Tempra e cuore di Padre Alessandro Bosco, trezzese di adozione

Alessandro Bosco

Alessandro Bosco nasce ad Osio Sotto l’8 agosto 1905 e viene battezzato il giorno successivo nella locale Chiesa Parrocchiale. Dopo poco tempo la famiglia si trasferisce a Trezzo, dove i genitori avevano acquistato una proprietà.

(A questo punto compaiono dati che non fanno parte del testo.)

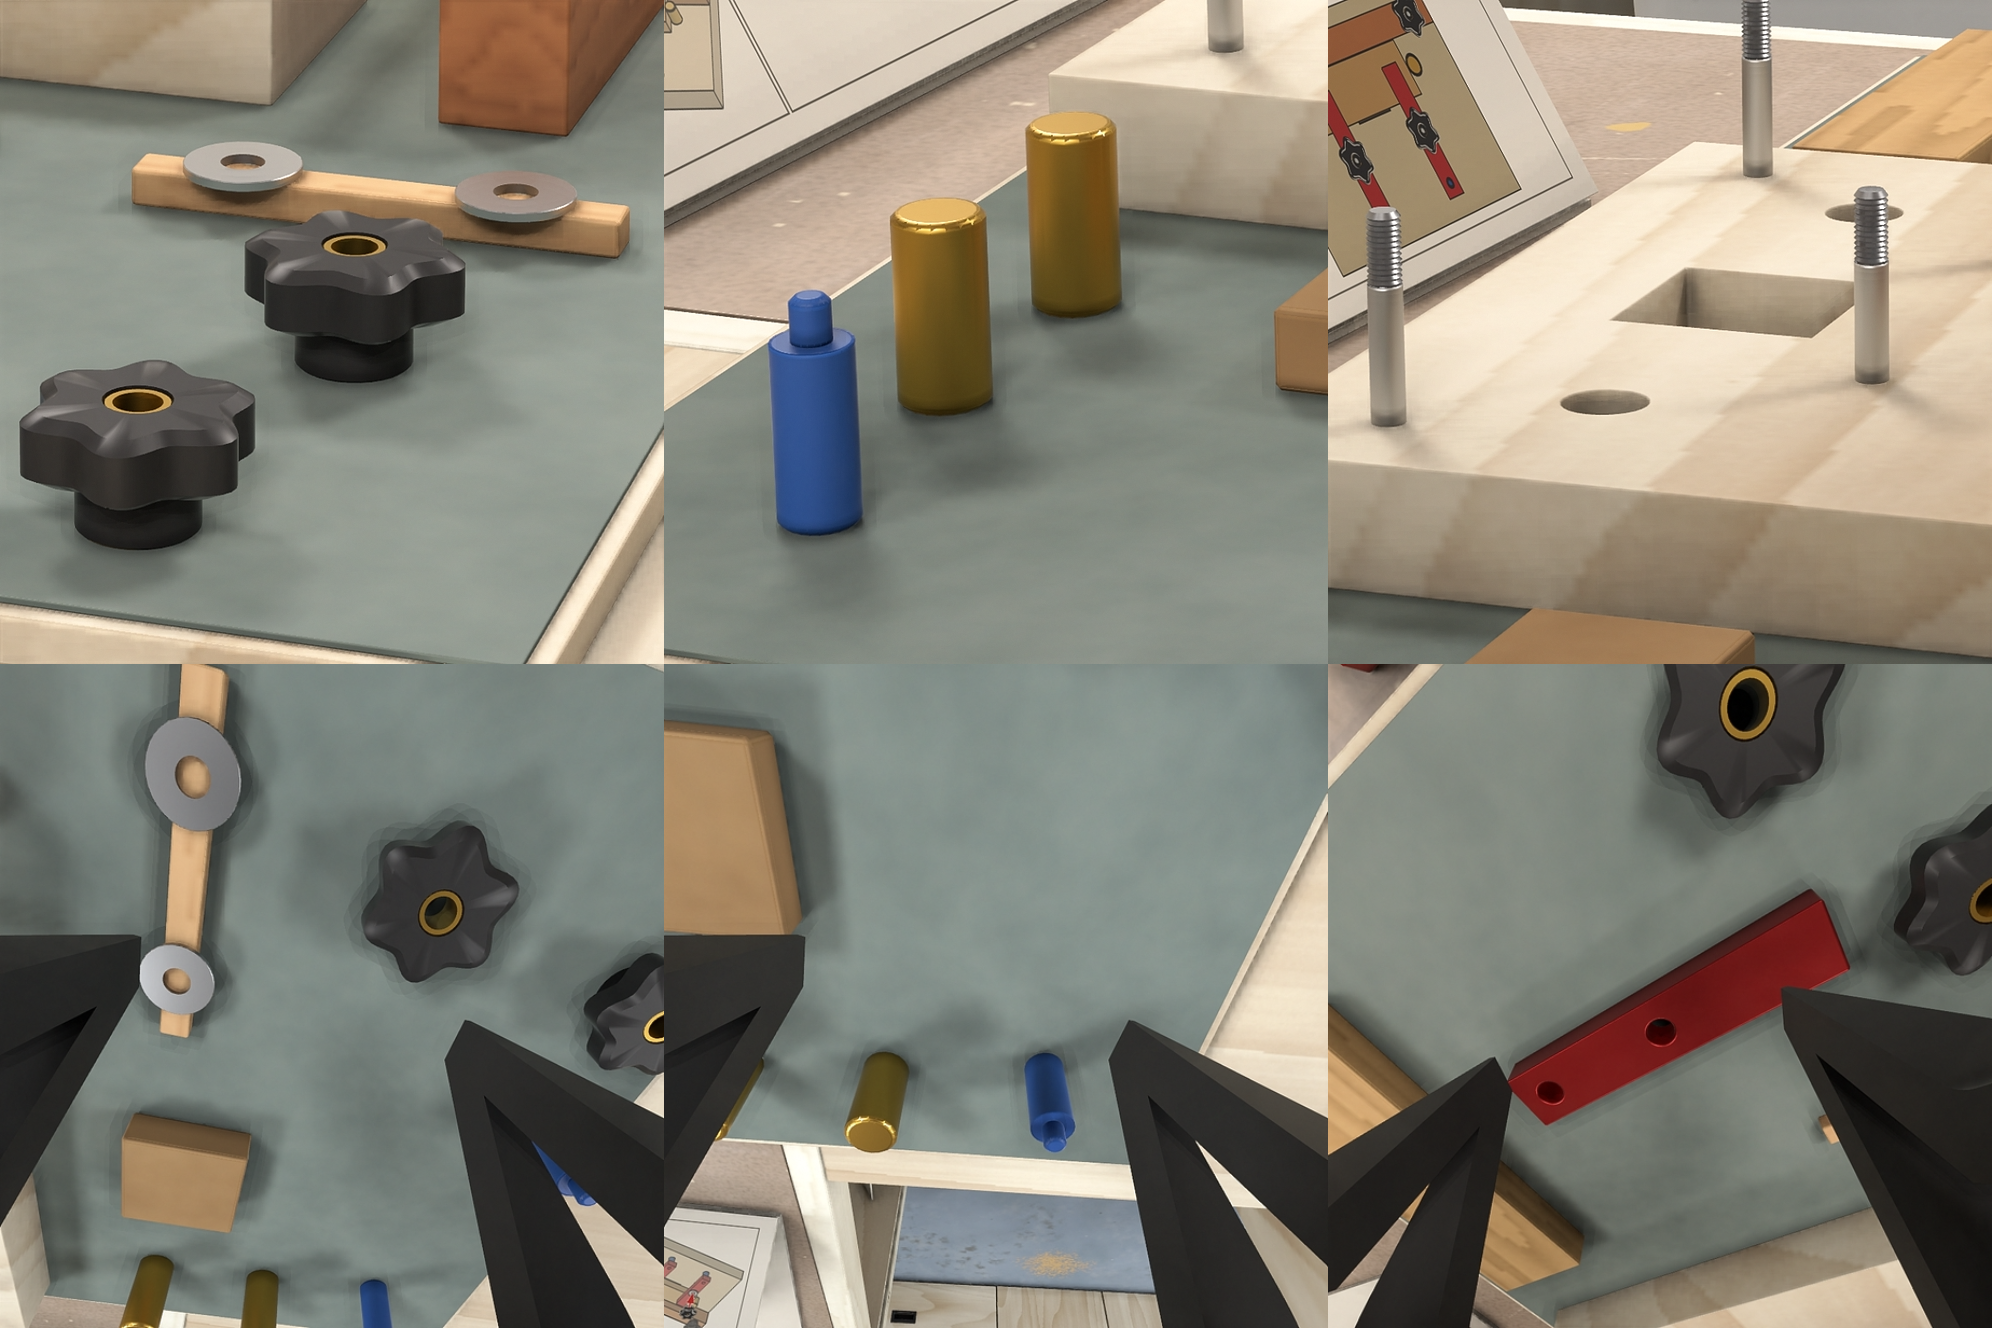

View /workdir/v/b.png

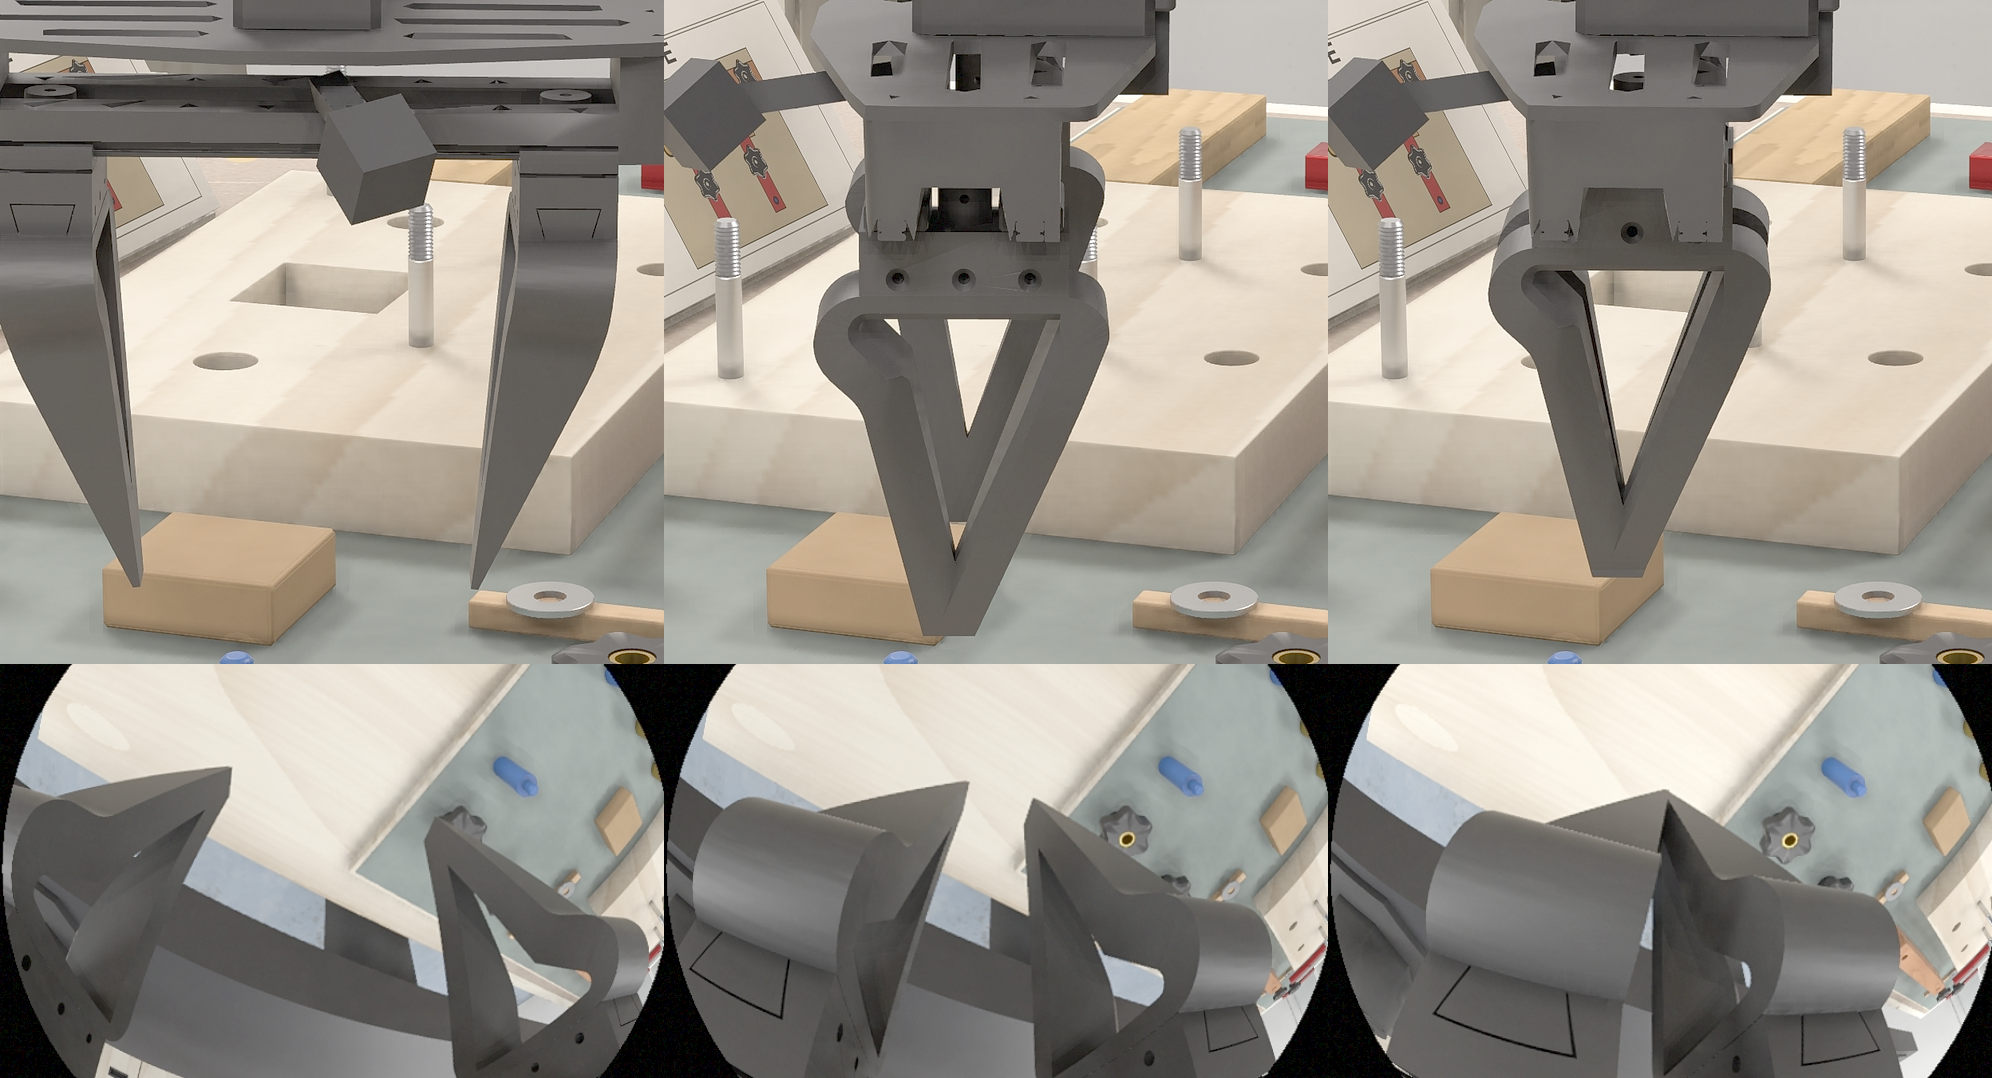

La vocazione religiosa si fa sentire ben presto; a stimolarla sono i fervorosi racconti dei missionari che, come spesso accade a quell’epoca, sono frequentemente invitati a parlare ai ragazzi per incitarli ad una decisa vita di fede e per indurli ad interrogarsi sulla vocazione alla vita sacerdotale o religiosa, come monaci, frati o missionari. Non appena compiuti i diciassette anni, il giovane Alessandro fa domanda per essere accolto come postulante e studente nel Pontificio Istituto delle Missioni Estere (PIME). Fa il suo ingresso nella comunità di Monza nel pomeriggio del 7 ottobre 1923, dopo aver ricevuto l’abito clericale nella Prepositurale di Trezzo, nel corso della Messa solenne celebrata la stessa mattina. Tra il 1928 e il 1930 è a S. Ilario di Genova come insegnante di storia e geografia e in quella casa riceve gli ordini minori; il 20 settembre del 1930, dopo appena due mesi dall’ordinazione diaconale, diventa sacerdote.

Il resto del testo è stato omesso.